Review
Copyright ©The Author(s) 2016. Published by Baishideng Publishing Group Inc. All rights reserved.
World J Diabetes. Oct 15, 2016; 7(18): 423-432
Published online Oct 15, 2016. doi: 10.4239/wjd.v7.i18.423
Update on pre-diabetes: Focus on diagnostic criteria and cardiovascular risk
Antonino Di Pino, Francesca Urbano, Salvatore Piro, Francesco Purrello, Agata Maria Rabuazzo
Antonino Di Pino, Francesca Urbano, Salvatore Piro, Francesco Purrello, Agata Maria Rabuazzo, Department of Clinical and Experimental Medicine, University of Catania, 95122 Catania, Italy
Author contributions: Di Pino A wrote the manuscript; Urbano F reviewed and edited the manuscript; Piro S, Purrello F and Rabuazzo AM reviewed and edited the manuscript.
Conflict-of-interest statement: The authors declare no conflict of interest for this article.
Open-Access: This article is an open-access article which was selected by an in-house editor and fully peer-reviewed by external reviewers.

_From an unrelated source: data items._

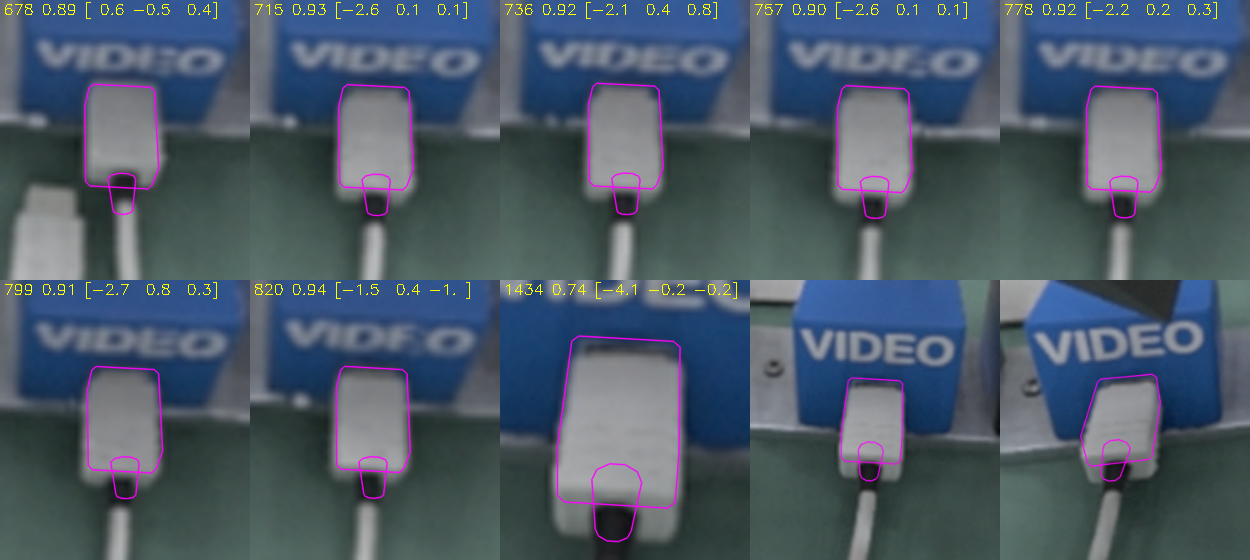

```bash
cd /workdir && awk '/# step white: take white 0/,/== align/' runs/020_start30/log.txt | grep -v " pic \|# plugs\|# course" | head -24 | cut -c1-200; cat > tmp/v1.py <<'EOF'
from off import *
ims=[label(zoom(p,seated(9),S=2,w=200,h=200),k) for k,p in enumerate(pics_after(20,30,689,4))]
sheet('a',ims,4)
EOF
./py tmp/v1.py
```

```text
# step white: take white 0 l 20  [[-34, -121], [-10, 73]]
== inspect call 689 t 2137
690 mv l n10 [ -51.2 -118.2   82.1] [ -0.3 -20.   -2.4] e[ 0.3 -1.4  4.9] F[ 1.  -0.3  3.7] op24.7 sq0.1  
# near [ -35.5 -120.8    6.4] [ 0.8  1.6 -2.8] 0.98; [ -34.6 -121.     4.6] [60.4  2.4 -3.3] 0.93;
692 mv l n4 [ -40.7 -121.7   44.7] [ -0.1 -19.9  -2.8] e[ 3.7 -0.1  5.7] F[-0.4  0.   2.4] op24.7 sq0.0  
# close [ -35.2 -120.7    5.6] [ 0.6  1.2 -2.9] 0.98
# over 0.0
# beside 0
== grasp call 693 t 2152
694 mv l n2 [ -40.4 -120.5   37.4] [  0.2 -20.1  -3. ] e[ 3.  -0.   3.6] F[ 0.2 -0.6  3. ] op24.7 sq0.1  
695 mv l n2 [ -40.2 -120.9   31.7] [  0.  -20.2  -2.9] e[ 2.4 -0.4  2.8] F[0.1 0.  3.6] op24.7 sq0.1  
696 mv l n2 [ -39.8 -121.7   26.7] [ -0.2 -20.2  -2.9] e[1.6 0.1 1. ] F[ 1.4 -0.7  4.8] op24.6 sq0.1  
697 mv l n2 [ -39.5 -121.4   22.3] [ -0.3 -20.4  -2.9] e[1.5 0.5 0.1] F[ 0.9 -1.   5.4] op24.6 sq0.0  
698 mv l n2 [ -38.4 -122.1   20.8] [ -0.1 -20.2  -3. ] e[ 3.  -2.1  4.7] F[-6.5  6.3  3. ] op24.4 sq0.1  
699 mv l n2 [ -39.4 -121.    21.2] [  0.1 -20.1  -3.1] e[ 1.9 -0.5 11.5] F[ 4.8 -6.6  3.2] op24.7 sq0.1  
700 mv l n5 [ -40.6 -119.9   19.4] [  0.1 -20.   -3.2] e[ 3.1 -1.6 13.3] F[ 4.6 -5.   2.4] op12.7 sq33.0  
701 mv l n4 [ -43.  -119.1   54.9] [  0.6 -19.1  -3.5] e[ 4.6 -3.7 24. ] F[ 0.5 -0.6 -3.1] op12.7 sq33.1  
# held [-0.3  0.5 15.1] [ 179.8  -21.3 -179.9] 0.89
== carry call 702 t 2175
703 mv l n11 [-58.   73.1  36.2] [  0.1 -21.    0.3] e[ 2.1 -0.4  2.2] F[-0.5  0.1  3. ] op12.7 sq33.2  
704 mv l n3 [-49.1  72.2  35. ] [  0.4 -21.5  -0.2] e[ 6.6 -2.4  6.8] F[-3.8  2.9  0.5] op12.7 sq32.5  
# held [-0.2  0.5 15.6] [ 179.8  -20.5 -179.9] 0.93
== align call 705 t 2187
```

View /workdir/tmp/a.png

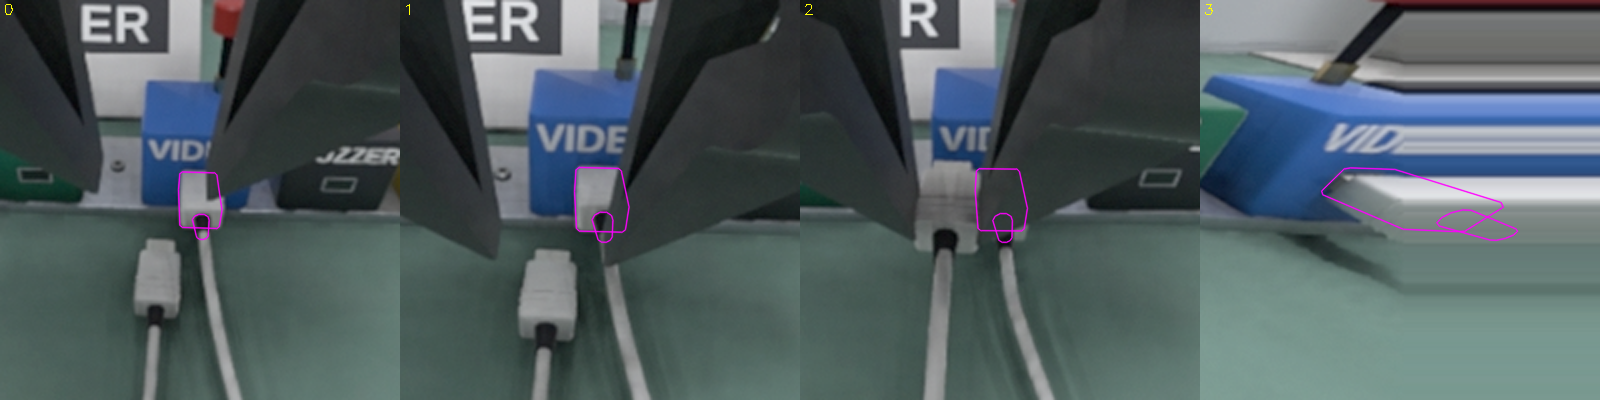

It is distributed in accordance with the Creative Commons Attribution Non Commercial (CC BY-NC 4.0) license, which permits others to distribute, remix, adapt, build upon this work non-commercially, and license their derivative works on different terms, provided the original work is properly cited and the use is non-commercial. See: http://creativecommons.org/licenses/by-nc/4.0/
Correspondence to: Francesco Purrello, MD, Department of Clinical and Experimental Medicine, University of Catania, Via Palermo, 95122 Catania, Italy. fpurrell@unict.it
Telephone: +39-09-57598401 Fax: +39-09-57598421
Received: April 8, 2016
Peer-review started: April 8, 2016
First decision: June 12, 2016
Revised: July 22, 2016
Accepted: August 11, 2016
Article in press: August 15, 2016
Published online: October 15, 2016
Abstract

Pre-diabetes, which is typically defined as blood glucose concentrations higher than normal but lower than the diabetes threshold, is a high-risk state for diabetes and cardiovascular disease development. As such, it represents three groups of individuals: Those with impaired fasting glucose (IFG), those with impaired glucose tolerance (IGT) and those with a glycated haemoglobin (HbA1c) between 39-46 mmol/mol. Several clinical trials have shown the important role of IFG, IGT and HbA1c-pre-diabetes as predictive tools for the risk of developing type 2 diabetes. Moreover, with regard to cardiovascular disease, pre-diabetes is associated with more advanced vascular damage compared with normoglycaemia, independently of confounding factors. In view of these observations, diagnosis of pre-diabetes is mandatory to prevent or delay the development of the disease and its complications; however, a number of previous studies reported that the concordance between pre-diabetes diagnoses made by IFG, IGT or HbA1c is scarce and there are conflicting data as to which of these methods best predicts cardiovascular disease. This review highlights recent studies and current controversies in the field. In consideration of the expected increased use of HbA1c as a screening tool to identify individuals with alteration of glycaemic homeostasis, we focused on the evidence regarding the ability of HbA1c as a diagnostic tool for pre-diabetes and as a useful marker in identifying patients who have an increased risk for cardiovascular disease. Finally, we reviewed the current evidence regarding non-traditional glycaemic biomarkers and their use as alternatives to or additions to traditional ones.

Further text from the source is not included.